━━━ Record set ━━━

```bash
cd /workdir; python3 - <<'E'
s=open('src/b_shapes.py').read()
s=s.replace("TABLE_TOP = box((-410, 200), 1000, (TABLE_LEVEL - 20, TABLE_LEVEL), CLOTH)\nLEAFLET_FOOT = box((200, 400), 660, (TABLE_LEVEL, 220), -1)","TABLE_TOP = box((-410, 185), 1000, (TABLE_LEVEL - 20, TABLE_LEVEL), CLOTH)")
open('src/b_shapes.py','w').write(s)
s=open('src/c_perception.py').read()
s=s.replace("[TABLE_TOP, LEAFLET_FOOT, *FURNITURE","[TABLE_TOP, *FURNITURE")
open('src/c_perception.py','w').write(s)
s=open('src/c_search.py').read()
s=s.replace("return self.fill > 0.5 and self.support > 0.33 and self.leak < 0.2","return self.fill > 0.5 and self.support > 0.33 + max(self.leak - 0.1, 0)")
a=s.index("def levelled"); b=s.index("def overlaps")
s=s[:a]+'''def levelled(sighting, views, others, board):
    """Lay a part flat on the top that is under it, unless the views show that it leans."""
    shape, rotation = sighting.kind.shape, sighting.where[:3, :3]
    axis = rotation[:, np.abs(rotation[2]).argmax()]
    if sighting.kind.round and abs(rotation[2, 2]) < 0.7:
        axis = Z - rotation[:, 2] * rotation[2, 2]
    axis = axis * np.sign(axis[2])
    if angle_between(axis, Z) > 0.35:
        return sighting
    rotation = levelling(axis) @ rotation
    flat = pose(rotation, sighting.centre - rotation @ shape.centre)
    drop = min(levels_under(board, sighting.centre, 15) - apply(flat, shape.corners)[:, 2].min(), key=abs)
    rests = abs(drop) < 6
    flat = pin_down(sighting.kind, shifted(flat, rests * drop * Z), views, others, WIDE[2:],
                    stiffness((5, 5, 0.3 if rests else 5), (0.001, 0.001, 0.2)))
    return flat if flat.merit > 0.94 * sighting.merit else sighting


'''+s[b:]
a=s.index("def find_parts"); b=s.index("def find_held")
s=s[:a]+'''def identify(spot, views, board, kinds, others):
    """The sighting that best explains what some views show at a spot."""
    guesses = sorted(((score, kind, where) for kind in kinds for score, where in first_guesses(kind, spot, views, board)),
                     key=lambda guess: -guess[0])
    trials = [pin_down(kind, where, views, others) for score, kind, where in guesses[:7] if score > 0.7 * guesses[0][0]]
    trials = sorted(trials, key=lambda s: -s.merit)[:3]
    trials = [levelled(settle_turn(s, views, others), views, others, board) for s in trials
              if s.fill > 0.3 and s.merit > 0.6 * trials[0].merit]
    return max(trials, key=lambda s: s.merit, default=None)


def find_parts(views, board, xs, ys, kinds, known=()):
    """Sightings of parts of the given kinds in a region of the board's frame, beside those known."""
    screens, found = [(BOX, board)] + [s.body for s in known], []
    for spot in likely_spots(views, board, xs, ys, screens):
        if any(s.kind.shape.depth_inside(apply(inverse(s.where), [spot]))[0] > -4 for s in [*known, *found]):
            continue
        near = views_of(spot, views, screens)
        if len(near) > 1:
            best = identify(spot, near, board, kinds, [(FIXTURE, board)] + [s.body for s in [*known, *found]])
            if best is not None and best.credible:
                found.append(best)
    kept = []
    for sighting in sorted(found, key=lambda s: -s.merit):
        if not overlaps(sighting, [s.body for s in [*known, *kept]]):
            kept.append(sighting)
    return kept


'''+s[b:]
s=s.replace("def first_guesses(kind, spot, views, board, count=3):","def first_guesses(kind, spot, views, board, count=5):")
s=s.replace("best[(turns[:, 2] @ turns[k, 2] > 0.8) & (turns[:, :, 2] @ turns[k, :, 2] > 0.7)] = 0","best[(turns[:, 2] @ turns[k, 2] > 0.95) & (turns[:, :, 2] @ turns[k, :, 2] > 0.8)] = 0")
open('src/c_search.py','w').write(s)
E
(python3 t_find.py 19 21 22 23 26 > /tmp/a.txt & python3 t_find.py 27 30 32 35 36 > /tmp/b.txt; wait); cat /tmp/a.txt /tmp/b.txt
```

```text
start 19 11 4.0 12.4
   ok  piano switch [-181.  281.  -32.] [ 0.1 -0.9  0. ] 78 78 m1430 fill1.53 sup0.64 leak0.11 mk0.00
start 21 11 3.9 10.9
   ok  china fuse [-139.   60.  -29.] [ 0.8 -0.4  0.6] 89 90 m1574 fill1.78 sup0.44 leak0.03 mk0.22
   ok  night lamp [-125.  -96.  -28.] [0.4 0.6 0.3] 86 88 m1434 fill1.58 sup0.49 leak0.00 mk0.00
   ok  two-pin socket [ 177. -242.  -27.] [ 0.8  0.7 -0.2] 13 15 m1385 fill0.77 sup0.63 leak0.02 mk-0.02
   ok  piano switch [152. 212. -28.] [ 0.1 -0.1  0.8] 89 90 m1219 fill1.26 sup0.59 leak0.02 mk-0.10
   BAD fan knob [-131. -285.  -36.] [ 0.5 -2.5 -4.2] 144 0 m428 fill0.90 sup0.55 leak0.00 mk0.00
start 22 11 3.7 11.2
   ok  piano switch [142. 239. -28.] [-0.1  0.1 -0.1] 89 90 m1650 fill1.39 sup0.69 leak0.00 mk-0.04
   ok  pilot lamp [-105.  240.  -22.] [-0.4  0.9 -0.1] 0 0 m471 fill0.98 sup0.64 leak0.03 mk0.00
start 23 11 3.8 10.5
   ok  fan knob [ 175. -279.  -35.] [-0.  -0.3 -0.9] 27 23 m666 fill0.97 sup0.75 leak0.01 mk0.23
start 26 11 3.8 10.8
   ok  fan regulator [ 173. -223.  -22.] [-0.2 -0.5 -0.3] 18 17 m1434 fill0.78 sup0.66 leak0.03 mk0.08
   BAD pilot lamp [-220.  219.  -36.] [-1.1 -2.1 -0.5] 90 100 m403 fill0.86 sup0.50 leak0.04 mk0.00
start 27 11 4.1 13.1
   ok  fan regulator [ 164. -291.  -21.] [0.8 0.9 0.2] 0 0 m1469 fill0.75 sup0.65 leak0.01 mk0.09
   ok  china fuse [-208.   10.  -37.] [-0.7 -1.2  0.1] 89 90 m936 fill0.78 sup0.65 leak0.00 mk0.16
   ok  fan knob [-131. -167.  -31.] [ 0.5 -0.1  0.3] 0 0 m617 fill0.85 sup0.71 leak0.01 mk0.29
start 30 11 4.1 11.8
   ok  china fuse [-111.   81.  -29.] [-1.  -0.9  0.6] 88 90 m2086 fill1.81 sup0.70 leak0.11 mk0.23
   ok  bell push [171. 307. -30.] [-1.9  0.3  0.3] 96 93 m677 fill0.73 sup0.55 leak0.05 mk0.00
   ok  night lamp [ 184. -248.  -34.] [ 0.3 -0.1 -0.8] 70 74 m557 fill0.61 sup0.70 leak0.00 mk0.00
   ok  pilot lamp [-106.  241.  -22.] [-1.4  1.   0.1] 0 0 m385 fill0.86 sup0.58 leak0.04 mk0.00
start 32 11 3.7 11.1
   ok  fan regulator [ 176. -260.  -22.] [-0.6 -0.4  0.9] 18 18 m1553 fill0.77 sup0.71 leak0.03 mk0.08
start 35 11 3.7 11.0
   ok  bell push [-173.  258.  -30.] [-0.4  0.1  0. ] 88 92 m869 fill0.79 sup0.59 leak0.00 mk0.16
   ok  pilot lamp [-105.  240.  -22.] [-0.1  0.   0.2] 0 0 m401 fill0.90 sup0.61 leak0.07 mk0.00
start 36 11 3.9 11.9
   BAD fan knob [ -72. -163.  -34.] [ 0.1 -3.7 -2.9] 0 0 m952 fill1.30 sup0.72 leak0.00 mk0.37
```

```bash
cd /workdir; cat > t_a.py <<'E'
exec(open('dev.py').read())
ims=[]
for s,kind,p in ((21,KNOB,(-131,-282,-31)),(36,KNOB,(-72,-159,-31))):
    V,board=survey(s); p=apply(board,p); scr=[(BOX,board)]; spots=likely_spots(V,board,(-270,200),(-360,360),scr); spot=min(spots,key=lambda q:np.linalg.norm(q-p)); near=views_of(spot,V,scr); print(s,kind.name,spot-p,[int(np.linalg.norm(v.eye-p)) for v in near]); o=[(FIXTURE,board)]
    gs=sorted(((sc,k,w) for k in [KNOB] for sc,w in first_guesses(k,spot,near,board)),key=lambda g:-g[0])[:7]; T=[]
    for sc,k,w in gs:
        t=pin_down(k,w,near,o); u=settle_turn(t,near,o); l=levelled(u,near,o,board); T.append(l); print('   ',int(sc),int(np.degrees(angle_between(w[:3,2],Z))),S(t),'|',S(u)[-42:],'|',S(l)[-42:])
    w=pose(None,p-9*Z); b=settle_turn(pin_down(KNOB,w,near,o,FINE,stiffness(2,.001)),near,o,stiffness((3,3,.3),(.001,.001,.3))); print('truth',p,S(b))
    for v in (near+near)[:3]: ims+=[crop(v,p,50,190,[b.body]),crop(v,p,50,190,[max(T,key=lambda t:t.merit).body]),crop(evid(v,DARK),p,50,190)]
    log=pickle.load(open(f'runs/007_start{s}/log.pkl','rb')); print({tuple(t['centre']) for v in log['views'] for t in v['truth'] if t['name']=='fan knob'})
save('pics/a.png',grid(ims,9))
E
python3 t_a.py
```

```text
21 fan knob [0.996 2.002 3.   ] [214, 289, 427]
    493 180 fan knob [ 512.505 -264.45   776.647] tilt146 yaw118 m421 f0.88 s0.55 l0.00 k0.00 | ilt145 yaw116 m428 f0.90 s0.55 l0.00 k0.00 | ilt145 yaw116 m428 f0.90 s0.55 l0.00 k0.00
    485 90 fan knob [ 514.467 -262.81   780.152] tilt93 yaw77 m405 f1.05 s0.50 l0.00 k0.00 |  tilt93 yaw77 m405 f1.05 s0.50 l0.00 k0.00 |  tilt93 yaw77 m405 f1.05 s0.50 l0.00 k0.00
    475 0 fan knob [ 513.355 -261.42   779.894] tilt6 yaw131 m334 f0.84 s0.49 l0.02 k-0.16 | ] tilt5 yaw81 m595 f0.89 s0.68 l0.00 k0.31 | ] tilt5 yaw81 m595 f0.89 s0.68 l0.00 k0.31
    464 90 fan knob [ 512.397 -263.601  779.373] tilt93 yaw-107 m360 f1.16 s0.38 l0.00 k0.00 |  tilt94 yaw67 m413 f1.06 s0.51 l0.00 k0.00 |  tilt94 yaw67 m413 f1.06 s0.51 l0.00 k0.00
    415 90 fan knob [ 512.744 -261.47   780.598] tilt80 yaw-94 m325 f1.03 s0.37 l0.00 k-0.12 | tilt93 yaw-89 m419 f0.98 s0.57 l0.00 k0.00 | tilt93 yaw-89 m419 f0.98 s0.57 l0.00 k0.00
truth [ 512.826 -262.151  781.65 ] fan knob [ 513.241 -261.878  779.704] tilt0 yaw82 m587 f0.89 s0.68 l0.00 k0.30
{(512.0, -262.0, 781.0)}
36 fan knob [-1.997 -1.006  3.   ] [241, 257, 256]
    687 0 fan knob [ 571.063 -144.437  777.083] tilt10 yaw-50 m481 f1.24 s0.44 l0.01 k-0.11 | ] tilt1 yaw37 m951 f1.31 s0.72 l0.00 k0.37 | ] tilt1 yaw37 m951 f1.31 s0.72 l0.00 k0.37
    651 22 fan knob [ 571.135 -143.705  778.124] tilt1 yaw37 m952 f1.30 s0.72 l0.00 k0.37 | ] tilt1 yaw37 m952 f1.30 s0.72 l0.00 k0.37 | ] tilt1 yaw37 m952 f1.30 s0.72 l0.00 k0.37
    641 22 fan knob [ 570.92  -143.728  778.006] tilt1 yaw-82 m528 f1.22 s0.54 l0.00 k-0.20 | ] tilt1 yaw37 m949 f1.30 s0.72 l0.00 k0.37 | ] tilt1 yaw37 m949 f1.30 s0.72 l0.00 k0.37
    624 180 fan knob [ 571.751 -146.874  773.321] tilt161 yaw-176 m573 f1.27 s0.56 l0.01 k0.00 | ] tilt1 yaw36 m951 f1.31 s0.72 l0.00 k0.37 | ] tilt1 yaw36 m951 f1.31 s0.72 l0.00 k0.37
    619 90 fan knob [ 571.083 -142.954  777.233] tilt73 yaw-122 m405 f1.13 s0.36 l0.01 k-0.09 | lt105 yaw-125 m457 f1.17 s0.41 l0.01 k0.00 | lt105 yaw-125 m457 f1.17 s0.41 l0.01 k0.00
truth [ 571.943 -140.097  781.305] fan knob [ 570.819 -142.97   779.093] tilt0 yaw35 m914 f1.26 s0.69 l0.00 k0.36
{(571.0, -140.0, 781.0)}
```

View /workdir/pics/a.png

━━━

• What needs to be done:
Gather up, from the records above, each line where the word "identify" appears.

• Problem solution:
s=s[:a]+'''def identify(spot, views, board, kinds, others):
            best = identify(spot, near, board, kinds, [(FIXTURE, board)] + [s.body for s in [*known, *found]])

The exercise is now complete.